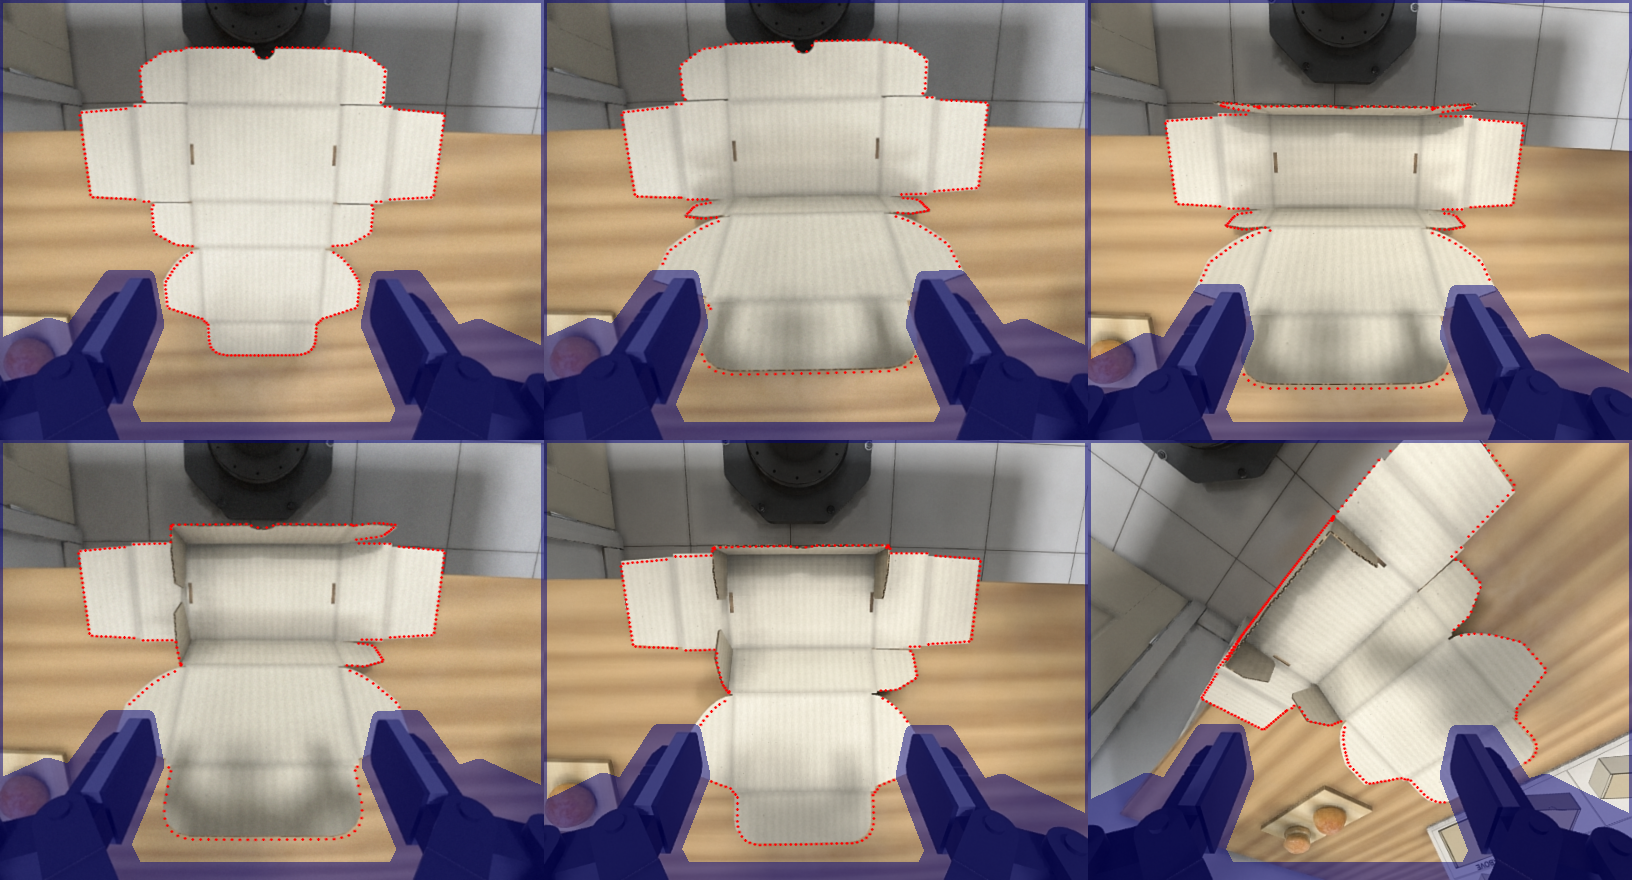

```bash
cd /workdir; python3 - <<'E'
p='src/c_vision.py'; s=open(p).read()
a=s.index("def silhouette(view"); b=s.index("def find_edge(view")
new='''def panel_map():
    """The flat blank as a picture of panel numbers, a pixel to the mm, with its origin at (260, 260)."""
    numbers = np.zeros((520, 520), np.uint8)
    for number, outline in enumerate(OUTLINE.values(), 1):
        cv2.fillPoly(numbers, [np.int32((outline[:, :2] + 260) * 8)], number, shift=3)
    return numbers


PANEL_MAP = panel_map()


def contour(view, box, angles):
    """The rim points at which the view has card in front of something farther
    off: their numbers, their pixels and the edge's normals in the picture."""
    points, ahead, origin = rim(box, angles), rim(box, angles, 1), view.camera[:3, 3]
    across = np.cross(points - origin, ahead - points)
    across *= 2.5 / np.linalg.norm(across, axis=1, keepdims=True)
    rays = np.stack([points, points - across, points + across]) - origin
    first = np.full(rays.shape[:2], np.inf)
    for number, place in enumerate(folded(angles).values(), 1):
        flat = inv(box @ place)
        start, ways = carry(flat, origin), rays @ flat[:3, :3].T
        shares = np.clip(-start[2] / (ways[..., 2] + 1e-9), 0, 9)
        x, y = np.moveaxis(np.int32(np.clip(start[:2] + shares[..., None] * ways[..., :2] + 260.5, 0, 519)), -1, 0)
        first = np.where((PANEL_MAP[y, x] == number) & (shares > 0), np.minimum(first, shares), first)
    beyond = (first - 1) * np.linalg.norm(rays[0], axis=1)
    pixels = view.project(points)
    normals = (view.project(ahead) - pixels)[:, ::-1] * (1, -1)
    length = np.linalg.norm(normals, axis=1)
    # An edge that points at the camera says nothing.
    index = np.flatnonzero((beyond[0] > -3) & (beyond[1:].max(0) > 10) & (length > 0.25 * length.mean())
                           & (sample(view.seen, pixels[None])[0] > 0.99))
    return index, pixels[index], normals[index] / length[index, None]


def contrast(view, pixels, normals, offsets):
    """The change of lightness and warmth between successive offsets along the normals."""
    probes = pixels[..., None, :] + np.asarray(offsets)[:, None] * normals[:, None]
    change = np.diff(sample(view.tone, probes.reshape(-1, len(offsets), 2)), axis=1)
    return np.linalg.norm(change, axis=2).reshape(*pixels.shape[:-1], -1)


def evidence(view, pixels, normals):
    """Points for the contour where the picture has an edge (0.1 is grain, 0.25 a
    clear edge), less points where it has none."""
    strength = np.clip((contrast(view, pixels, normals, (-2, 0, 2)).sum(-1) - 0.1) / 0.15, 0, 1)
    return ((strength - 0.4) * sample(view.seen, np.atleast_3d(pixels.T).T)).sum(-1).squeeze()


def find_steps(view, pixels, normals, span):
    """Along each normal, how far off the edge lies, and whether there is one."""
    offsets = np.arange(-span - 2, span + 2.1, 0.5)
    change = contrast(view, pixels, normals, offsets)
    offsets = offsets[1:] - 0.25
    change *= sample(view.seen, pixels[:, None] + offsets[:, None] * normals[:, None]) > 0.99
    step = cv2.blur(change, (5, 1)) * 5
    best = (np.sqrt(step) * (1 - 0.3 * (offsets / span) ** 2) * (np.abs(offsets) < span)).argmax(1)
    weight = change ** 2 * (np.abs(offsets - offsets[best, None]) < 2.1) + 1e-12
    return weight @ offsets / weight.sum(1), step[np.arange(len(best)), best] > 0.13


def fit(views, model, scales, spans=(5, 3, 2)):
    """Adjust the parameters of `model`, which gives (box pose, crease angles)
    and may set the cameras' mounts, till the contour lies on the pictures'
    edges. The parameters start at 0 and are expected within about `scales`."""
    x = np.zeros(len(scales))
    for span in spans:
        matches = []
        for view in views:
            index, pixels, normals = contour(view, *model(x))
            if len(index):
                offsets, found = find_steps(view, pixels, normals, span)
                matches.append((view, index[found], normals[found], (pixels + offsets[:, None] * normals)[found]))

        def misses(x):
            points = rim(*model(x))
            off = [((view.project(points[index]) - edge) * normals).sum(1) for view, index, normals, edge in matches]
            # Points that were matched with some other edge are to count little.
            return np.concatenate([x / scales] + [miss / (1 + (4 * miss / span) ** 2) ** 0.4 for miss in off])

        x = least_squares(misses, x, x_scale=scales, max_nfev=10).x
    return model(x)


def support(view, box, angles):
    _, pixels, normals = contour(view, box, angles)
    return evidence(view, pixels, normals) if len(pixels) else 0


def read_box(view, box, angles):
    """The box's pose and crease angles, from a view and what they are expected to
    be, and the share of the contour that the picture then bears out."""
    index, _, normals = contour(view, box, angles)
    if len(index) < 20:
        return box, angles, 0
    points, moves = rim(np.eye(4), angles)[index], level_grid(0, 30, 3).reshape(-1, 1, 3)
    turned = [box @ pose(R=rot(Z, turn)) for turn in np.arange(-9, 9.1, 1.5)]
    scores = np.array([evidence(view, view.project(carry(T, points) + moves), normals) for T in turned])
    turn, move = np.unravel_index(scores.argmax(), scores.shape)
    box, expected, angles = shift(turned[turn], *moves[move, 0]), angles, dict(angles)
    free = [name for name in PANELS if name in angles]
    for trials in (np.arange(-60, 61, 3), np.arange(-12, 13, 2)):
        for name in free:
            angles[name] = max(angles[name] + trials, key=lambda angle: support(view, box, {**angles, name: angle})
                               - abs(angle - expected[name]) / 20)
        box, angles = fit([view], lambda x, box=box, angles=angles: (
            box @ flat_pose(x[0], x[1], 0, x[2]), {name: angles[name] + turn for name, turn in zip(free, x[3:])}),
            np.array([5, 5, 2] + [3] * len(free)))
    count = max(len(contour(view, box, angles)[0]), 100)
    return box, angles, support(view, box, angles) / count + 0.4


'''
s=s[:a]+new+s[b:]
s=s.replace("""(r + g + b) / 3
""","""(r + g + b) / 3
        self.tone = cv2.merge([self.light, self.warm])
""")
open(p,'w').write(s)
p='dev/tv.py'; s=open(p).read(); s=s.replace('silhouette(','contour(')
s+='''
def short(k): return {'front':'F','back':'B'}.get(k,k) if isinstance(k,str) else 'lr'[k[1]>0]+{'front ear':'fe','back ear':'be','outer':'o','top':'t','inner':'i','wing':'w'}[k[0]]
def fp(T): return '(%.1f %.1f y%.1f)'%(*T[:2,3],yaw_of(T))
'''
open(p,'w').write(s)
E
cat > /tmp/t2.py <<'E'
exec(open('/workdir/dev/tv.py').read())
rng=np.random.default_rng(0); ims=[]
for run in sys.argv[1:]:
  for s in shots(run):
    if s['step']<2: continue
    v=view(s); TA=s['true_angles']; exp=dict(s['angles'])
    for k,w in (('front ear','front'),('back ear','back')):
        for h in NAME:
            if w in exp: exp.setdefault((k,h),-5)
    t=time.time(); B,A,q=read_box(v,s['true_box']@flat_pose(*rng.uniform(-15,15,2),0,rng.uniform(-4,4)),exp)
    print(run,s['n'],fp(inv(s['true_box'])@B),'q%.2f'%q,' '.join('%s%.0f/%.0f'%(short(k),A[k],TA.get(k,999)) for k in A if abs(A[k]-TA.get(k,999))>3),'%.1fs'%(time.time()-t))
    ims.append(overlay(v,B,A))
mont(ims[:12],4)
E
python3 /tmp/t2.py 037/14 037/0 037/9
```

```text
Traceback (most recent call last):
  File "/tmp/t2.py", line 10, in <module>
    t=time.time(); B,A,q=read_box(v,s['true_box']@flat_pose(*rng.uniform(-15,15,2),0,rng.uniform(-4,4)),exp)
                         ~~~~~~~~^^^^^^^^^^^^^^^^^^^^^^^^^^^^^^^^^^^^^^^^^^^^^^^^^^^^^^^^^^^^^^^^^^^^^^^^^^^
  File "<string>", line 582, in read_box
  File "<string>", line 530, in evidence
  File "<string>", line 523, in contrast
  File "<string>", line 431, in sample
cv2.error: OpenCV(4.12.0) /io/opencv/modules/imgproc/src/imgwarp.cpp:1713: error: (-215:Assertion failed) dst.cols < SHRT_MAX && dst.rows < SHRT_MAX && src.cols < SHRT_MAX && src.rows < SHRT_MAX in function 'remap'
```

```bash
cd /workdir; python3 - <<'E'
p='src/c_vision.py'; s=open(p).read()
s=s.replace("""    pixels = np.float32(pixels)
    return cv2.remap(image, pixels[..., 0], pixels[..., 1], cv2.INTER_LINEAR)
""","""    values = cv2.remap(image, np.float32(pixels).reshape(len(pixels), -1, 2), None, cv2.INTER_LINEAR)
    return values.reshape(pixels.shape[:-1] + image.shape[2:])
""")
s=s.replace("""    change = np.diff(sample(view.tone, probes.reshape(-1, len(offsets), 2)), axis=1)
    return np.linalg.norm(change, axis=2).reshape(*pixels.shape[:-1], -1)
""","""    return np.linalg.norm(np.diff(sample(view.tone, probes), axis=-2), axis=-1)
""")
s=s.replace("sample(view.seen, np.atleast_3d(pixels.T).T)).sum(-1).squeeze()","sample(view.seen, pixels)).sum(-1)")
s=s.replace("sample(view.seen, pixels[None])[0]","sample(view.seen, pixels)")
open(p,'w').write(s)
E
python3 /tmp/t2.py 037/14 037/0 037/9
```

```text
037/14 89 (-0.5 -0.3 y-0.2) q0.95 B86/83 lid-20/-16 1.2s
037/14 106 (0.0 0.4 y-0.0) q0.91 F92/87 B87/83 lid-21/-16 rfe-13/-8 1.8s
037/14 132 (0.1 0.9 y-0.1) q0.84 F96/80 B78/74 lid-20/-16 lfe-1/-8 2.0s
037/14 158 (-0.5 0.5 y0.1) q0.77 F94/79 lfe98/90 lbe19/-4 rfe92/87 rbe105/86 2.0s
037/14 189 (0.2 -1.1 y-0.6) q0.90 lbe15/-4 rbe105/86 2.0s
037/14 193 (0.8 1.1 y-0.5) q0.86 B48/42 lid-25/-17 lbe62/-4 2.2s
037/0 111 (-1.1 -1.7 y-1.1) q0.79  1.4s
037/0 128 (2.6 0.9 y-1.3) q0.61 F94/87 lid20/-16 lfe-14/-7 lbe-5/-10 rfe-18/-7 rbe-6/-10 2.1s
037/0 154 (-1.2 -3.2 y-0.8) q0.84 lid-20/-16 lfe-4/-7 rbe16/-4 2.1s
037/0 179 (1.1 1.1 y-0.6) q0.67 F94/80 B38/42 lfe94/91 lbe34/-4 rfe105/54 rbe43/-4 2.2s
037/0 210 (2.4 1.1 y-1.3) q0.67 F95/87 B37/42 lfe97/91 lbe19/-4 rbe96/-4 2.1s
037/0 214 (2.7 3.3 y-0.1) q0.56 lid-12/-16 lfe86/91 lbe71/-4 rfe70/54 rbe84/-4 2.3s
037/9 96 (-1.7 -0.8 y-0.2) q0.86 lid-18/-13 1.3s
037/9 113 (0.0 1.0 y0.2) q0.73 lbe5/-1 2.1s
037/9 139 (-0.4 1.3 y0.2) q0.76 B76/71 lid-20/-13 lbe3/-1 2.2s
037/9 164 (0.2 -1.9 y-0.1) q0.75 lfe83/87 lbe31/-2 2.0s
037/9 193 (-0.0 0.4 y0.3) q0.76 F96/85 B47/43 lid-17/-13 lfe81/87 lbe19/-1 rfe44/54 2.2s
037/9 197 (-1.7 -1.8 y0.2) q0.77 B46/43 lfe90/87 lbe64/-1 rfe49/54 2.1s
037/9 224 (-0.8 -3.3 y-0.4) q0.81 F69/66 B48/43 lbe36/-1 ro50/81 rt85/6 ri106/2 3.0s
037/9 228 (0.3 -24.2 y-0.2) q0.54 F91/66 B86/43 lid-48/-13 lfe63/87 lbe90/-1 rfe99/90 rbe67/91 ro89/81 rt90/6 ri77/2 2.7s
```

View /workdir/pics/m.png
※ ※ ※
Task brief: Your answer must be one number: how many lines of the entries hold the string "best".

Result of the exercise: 3